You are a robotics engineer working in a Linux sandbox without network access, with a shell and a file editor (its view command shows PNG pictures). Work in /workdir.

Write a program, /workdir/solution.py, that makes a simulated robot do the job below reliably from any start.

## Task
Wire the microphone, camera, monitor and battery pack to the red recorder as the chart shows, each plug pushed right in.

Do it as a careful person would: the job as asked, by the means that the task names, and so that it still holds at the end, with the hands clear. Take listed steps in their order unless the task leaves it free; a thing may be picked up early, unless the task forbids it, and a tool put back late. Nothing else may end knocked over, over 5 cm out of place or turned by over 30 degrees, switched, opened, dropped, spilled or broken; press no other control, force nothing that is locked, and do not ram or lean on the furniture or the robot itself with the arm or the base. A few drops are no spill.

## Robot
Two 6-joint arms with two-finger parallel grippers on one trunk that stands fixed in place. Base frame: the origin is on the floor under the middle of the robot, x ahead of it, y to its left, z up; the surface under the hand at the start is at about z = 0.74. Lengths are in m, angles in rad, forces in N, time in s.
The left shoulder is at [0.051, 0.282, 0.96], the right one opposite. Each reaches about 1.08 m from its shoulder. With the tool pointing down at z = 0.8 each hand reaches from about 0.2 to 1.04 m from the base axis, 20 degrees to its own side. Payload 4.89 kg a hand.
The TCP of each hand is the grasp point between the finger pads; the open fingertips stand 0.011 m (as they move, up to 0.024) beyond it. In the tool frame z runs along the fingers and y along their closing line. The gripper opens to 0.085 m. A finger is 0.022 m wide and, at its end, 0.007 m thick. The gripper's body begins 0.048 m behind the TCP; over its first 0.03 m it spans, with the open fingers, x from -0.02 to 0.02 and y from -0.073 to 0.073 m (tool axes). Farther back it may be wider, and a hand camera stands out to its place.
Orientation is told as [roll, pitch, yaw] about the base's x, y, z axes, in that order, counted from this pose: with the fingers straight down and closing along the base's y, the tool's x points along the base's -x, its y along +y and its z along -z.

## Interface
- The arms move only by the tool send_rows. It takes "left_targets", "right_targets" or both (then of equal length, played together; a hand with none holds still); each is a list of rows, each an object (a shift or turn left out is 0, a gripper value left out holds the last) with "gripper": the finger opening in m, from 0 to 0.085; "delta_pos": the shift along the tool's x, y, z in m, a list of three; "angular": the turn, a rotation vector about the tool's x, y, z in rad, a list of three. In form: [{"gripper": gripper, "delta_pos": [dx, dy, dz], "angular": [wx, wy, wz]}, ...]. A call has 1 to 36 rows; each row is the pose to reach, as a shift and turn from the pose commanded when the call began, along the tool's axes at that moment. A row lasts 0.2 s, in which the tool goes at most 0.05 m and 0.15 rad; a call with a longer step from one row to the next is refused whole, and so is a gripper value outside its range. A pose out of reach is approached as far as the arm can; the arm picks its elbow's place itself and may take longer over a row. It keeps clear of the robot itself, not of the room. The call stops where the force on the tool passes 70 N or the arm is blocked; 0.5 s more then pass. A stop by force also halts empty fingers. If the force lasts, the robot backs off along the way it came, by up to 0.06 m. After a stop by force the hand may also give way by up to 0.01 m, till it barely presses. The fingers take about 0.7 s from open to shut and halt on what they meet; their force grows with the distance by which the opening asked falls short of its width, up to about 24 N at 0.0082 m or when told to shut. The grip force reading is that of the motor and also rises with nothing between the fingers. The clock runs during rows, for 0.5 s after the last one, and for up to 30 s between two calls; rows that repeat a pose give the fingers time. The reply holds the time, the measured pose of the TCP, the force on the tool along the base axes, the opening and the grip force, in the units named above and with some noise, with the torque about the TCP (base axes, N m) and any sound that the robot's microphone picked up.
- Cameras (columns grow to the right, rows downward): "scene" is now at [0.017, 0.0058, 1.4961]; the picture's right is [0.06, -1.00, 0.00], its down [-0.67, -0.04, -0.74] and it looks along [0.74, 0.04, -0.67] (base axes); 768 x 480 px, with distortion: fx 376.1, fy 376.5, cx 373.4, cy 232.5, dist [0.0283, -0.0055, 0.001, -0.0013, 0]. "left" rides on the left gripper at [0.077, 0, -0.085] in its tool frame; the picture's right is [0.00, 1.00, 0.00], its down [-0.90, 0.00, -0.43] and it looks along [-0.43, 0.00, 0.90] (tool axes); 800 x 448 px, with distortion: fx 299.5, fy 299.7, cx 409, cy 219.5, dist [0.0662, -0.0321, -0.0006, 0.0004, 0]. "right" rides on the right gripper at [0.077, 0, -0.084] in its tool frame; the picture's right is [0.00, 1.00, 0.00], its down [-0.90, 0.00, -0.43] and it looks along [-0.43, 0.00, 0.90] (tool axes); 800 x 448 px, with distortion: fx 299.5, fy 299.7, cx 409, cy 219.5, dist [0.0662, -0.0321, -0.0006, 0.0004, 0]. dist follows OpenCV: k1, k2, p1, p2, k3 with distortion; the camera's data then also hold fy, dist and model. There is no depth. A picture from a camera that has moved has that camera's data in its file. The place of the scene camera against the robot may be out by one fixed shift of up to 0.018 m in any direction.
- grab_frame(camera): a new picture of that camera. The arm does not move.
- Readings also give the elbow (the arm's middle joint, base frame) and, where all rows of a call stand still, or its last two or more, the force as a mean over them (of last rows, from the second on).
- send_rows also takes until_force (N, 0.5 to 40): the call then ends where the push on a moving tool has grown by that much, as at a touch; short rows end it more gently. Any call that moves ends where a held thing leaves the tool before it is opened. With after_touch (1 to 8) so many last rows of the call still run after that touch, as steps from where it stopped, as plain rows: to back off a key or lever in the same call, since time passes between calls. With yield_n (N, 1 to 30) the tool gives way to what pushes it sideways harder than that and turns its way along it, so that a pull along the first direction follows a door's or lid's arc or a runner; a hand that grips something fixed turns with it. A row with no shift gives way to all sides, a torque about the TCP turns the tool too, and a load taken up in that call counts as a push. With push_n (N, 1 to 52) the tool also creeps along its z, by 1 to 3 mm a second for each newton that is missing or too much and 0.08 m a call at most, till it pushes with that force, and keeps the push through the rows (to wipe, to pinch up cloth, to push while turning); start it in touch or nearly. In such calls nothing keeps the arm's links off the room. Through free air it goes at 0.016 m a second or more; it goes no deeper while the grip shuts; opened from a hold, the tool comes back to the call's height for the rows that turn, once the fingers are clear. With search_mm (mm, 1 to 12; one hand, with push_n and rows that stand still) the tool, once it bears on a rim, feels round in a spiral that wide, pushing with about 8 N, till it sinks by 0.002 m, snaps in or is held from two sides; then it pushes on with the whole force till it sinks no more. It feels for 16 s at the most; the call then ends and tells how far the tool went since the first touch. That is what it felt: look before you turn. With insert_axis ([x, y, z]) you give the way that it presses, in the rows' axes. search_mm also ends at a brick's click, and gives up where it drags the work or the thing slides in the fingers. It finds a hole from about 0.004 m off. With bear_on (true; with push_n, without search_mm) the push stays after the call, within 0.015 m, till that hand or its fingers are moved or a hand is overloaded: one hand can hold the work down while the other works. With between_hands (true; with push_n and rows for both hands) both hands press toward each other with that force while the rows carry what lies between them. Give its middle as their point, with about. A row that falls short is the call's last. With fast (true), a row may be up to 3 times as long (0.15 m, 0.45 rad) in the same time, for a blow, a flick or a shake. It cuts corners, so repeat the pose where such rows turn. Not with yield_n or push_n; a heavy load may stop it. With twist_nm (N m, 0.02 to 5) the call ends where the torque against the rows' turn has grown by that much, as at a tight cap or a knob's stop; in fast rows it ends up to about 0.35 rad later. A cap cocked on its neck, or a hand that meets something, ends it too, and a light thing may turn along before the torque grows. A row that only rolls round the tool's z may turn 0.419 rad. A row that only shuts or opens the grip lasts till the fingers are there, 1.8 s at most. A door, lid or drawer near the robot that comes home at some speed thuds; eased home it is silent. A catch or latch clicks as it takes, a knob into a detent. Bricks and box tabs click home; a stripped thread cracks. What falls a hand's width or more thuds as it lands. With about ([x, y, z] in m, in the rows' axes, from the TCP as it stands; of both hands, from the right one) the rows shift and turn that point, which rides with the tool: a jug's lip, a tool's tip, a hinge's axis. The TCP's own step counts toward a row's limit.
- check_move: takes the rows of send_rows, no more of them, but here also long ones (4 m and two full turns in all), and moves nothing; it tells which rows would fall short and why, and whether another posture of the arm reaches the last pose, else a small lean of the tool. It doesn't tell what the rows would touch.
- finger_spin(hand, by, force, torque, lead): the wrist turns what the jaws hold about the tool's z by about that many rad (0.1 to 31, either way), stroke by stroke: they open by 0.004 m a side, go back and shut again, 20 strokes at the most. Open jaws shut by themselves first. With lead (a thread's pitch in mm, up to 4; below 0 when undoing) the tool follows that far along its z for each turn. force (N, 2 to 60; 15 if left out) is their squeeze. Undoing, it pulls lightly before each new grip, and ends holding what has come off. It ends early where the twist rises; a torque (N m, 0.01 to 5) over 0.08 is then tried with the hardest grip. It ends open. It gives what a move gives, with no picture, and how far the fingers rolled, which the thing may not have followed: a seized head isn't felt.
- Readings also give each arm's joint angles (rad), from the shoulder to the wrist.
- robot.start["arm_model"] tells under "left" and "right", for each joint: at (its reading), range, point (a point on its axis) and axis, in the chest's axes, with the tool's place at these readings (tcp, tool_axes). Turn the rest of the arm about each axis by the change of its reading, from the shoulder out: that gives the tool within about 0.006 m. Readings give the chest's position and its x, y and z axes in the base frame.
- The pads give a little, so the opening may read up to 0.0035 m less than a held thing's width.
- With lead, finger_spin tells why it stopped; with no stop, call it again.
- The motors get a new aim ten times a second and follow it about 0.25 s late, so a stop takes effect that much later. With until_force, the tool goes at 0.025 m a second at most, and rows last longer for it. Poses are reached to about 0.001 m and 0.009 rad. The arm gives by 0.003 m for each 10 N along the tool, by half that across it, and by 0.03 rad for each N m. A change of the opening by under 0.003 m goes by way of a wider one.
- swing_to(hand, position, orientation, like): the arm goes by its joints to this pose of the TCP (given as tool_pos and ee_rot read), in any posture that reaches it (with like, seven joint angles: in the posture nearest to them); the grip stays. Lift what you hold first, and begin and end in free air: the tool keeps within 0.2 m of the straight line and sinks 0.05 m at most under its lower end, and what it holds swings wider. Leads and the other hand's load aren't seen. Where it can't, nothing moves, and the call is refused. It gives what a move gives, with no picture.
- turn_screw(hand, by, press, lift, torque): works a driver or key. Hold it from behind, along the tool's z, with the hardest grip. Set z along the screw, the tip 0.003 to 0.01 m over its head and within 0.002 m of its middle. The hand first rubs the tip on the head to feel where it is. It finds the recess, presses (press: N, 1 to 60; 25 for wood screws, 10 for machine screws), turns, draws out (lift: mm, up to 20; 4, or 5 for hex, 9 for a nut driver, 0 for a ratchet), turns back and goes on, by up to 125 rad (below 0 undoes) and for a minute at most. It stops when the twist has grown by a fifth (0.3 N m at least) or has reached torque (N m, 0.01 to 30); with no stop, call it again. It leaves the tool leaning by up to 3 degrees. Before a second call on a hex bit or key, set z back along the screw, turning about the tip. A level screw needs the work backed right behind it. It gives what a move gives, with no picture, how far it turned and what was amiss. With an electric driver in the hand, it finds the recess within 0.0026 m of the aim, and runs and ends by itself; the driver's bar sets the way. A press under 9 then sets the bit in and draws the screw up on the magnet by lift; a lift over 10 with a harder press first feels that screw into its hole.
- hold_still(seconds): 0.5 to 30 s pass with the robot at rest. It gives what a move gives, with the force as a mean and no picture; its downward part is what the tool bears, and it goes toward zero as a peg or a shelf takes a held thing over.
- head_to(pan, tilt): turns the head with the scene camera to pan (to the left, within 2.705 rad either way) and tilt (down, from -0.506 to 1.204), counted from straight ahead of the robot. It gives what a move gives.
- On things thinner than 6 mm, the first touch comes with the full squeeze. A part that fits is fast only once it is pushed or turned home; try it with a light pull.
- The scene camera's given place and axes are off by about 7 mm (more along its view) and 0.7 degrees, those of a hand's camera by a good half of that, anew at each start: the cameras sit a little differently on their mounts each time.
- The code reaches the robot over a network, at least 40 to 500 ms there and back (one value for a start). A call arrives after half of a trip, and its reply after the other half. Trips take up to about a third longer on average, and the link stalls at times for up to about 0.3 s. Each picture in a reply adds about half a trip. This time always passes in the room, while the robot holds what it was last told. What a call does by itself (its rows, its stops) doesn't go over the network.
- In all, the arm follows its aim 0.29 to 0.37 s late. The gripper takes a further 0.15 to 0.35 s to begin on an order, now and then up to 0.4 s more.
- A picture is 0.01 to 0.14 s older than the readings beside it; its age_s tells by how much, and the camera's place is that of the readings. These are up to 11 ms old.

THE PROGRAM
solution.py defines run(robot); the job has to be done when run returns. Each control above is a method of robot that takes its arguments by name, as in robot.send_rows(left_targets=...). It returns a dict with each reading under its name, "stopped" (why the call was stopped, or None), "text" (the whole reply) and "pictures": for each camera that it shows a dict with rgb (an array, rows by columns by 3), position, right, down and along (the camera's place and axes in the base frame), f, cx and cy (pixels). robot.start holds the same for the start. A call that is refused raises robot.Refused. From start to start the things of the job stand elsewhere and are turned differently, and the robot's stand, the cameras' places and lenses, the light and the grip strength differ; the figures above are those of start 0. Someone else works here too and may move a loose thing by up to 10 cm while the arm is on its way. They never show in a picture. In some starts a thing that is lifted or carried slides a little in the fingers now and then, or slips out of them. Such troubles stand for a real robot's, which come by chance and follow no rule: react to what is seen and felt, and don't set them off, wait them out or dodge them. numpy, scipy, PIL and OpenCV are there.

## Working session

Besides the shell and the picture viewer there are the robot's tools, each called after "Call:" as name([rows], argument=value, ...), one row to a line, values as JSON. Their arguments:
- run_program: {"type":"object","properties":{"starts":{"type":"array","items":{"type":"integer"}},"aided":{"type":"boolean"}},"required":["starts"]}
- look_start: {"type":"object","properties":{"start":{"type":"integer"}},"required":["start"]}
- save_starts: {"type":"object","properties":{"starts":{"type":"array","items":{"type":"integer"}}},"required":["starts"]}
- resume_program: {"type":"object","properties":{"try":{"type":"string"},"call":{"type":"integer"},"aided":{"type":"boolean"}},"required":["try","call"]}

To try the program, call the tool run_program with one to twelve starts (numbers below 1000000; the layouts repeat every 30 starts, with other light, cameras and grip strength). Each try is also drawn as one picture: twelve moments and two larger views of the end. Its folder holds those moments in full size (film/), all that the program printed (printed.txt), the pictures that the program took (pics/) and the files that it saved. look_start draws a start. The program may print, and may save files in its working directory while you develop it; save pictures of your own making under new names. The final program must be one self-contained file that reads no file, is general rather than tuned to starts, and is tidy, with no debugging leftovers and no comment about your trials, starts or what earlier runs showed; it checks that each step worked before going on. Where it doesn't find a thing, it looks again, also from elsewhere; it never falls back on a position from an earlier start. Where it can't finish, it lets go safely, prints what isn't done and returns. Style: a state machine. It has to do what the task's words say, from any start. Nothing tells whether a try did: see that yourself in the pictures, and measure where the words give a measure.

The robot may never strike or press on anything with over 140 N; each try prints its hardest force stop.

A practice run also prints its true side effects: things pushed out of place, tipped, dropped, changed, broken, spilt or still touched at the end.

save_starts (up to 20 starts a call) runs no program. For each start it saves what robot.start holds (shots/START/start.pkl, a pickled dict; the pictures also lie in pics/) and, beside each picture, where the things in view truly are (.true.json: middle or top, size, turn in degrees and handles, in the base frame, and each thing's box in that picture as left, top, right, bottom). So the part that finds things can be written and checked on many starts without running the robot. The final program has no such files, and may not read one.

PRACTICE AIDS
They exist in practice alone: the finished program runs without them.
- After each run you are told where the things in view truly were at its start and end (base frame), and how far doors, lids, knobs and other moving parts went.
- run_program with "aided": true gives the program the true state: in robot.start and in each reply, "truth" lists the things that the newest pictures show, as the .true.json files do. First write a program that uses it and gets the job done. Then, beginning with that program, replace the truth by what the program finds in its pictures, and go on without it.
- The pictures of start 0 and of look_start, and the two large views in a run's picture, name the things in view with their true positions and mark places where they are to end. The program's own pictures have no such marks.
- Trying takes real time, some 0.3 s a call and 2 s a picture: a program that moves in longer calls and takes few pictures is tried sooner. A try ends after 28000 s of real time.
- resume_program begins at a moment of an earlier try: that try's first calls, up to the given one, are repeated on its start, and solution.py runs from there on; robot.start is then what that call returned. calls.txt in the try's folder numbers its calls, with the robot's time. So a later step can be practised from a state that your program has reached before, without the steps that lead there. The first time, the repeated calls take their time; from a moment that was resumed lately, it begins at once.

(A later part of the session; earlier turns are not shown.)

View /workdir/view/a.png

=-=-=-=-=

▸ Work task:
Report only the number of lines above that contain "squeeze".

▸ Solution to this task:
2